ECE and CS, University of Pittsburgh
Abstract
In this talk, I’m going to try to connect my experience working for several decades on electronic design automation (EDA, aka VLSI CAD) and analog, with the recent revolution in AI. Analog is a particularly interesting subset of the broader chips and semiconductors landscape, as it has a formidable reputation for difficulty, and reliance on “seen patterns” in circuits as one explanation for how human experts do successful design. As it turns out, combinatorial algorithms are also pretty good at doing analog design. But I’m also going to argue that the intersection of analog and AI is a fruitful one, specifically because of this “pattern dependency” angle. I’m going to use three chip designs I’ve been part of to illustrate these ideas. I’ll close with an overview of my Coursera MOOCs on VLSI CAD, which have now been operating for ten years, with 100,000+ registered students planet-wide, to talk about where we might be going next, as the world is pivoting back toward regarding chips and semiconductors as key strategic assets.
Biography
Rob A. Rutenbar is Senior Vice Chancellor for Research at the University of Pittsburgh, where he has responsibility for Pitt’s research and innovation infrastructure. He is also Distinguished Professor of CS and of ECE. From 2010 to 2017, he was Head of Computer Science at the University of Illinois at Urbana-Champaign. He received the Ph.D. from the University of Michigan in 1984, and spent the next 25 years at Carnegie Mellon University, where he held the Jatras Chair in Engineering.

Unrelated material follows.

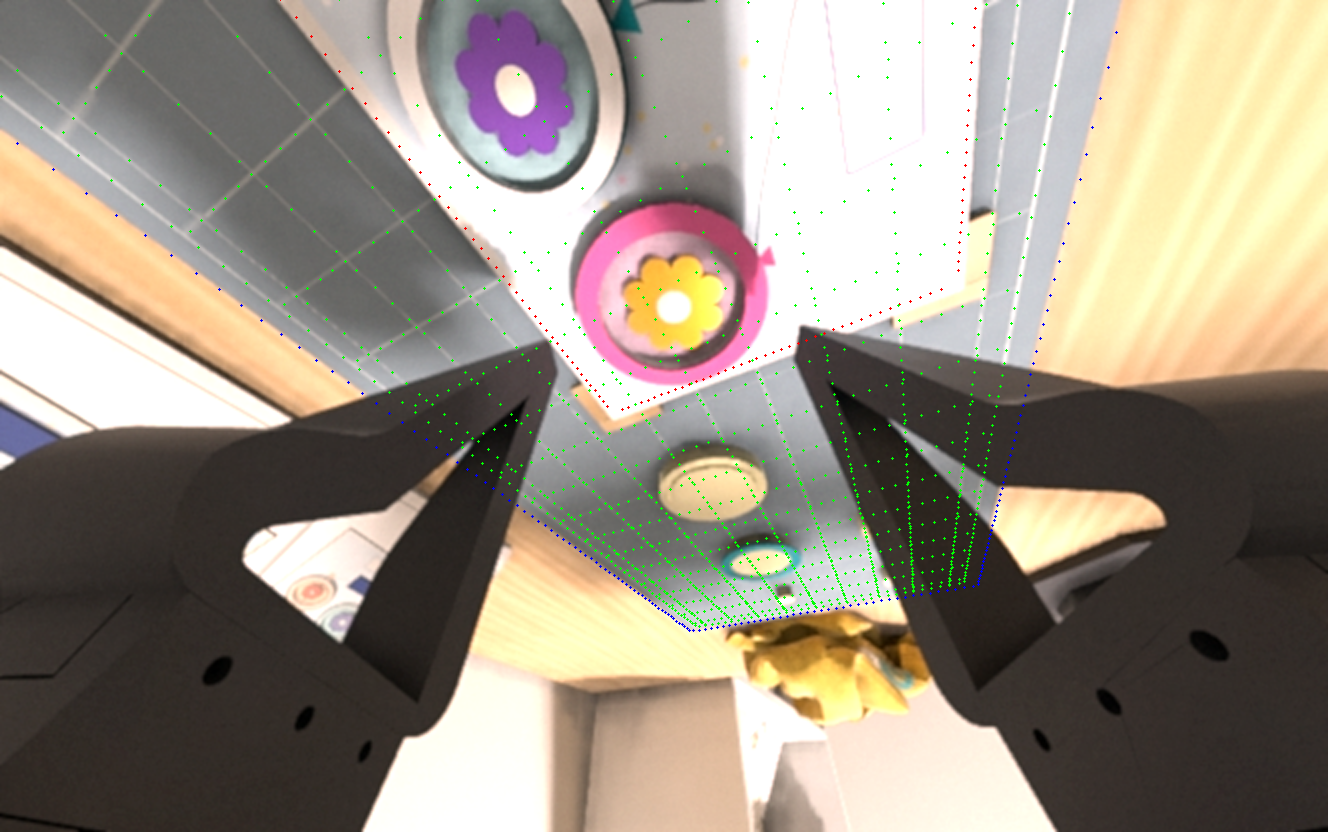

His research focuses on tools for analog integrated circuits, and hardware architectures for AI. He has founded two successful venture-backed startups: Neolinear (acquired by Cadence in 2004) and Voci Technologies (acquired by Medallia in 2020). He has received numerous awards for his work, including the 2017 Phil Kaufman Award from the EDA community and IEEE, and the 2021 ACM SIGDA Pioneering Achievement Award. He has co-chaired the CISE Advisory Committee for the National Science Foundation and served on multiple US National Academies study panels. His work has been featured in venues ranging from IEEE Spectrum to the Economist.